Никакого многословия. Никаких сложносочиненных или сложноподчиненных предложений, никаких периодов — тогда он, может быть, что-нибудь поймет.
— Или не поймет! — так же радостно добавил Жаб. Его, видимо, забавляла эта ситуация. На этот раз в качестве исключения Ворон согласился:
— Или не поймет. Тогда эксперимент придется повторить и попытаться выразить свою мысль еще короче… Э, да что ты делаешь, э, Петух!..
Ворон сорвался со своей жердочки, подлетел к Петуху и больно клюнул его в темя.
— Еда! — удивленно воскликнул Петух, указывая клювом на угол под потолком. Там в новой ажурной паутине устроился Паук, Петух же пытался взлететь и достать его клювом. Пока что, к счастью, ему удалось только оторвать краешек паутины, и Паук проявил некоторое беспокойство.
— Не еда, нет! — закричал Ворон в ужасе. — Друг! Друг, слышишь, ты? Друг!

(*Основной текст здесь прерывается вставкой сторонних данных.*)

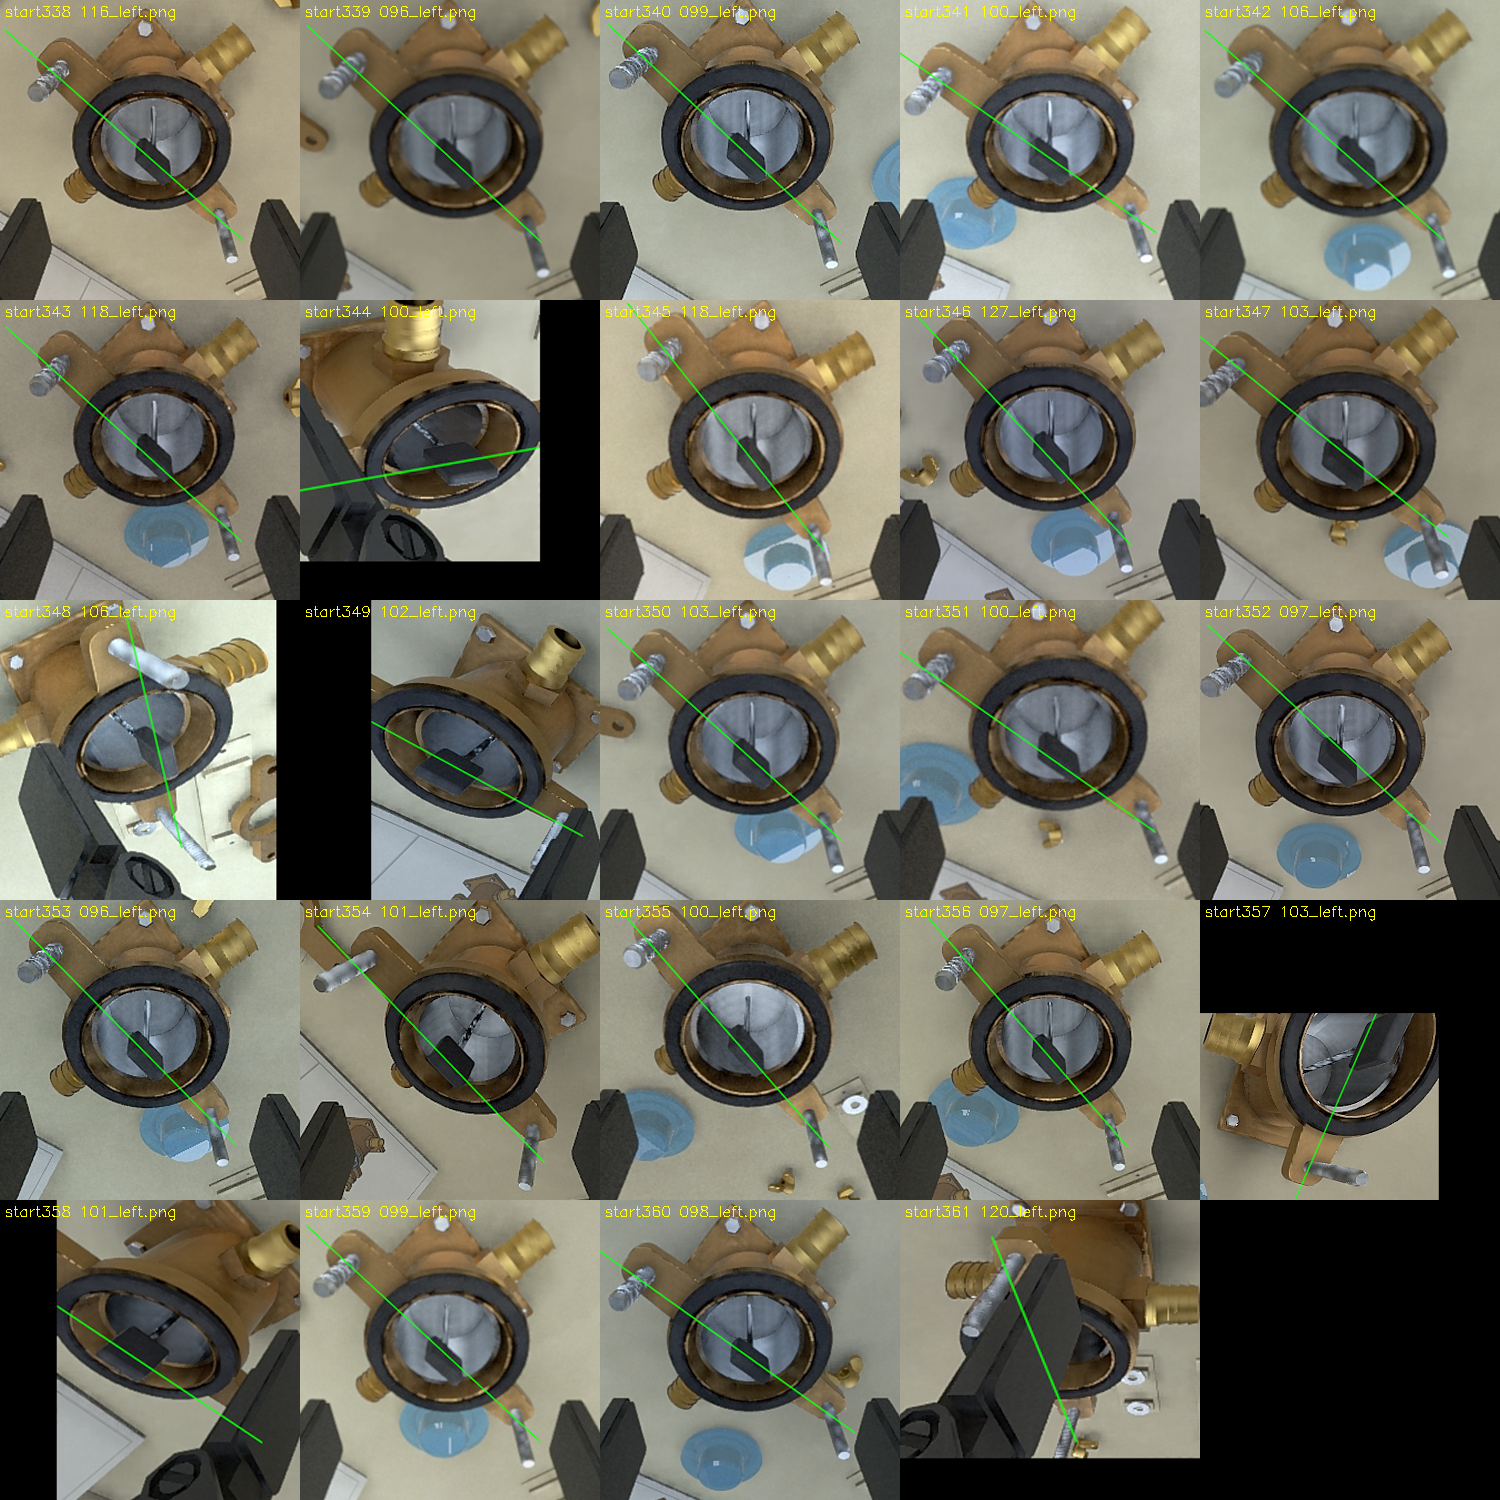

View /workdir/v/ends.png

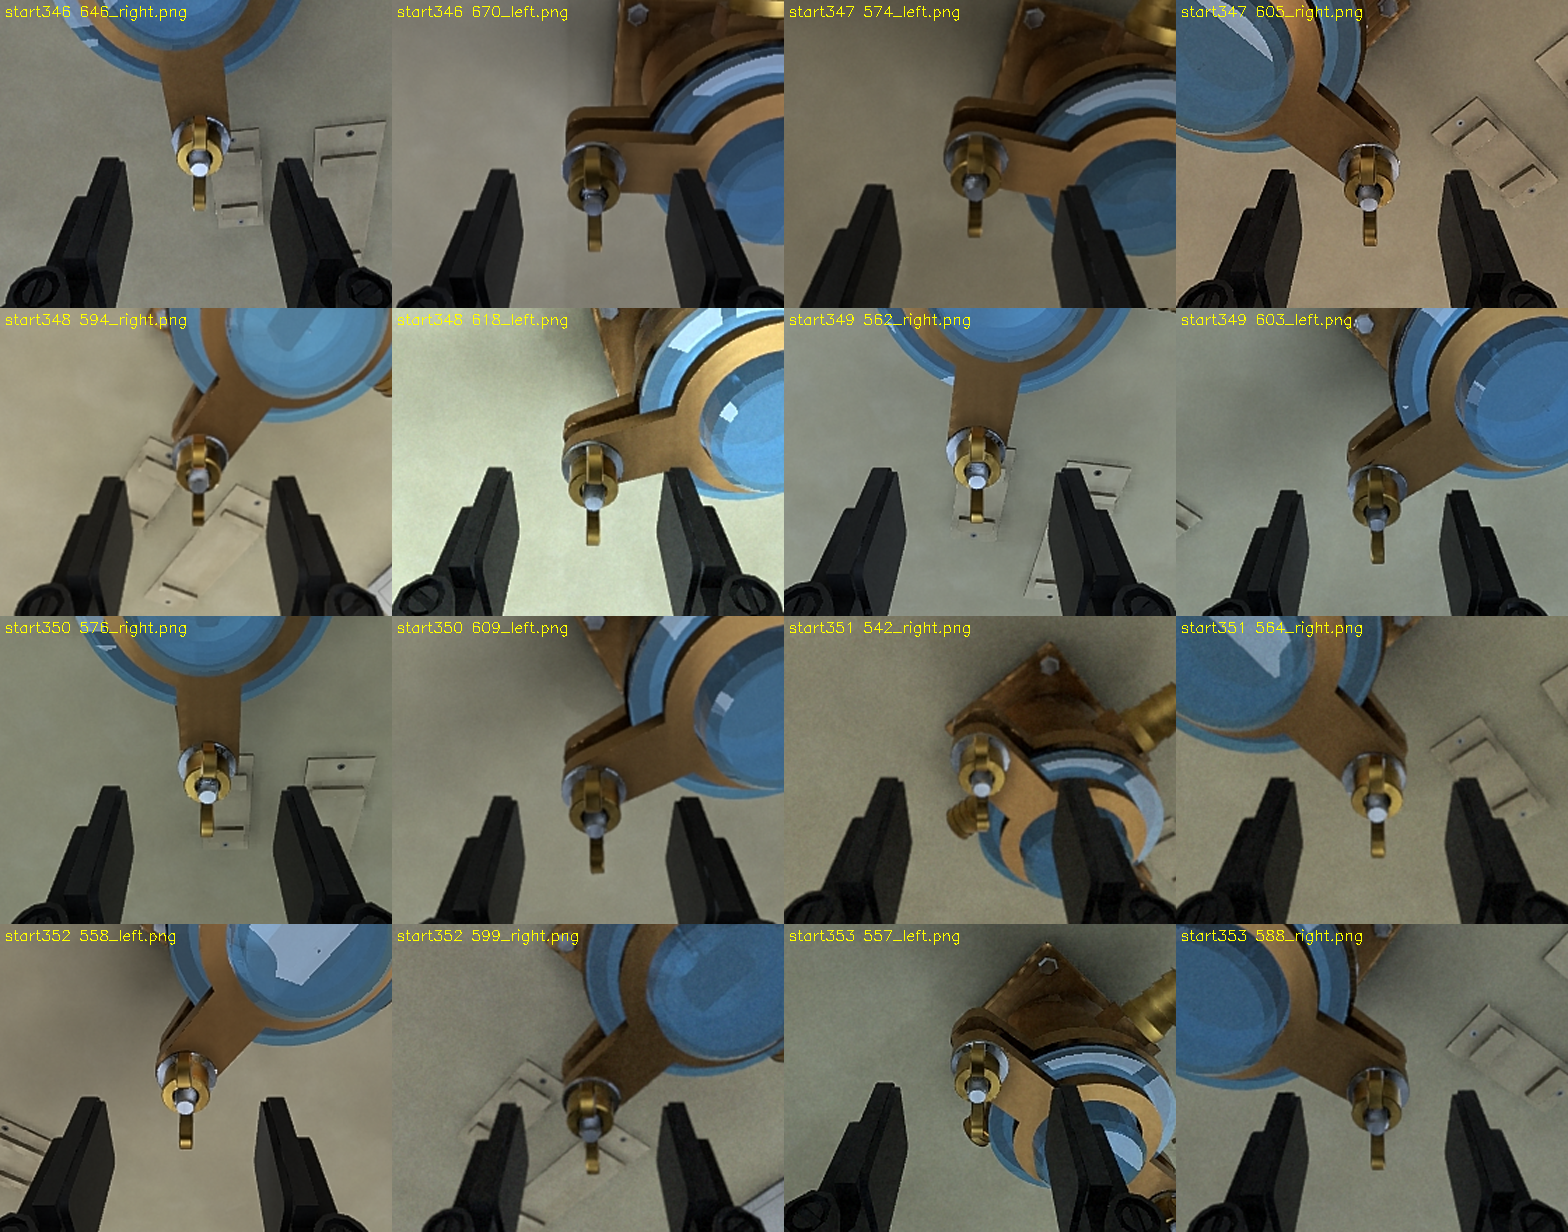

— Друг? — Петух с сомнением склонил голову набок, посмотрел на паутину, потом на Ворона, потом опять на паутину. — Не друг, еда! — решительно сказал он и снова попытался вспорхнуть, за что получил еще один клевок в темя. Я по себе знал, как болезненны клевки Ворона, и испугался, что преминистр проломит Петуху череп. Но то ли череп у того был крепче, чем казалось, то ли Ворон соизмерял силу клевка, но череп остался цел, а Петух, распушив перья и надувшись, как индюк — гребешок его при этом побагровел и встал дыбом, — начал наскакивать на Ворона и ковырять лапой паркет.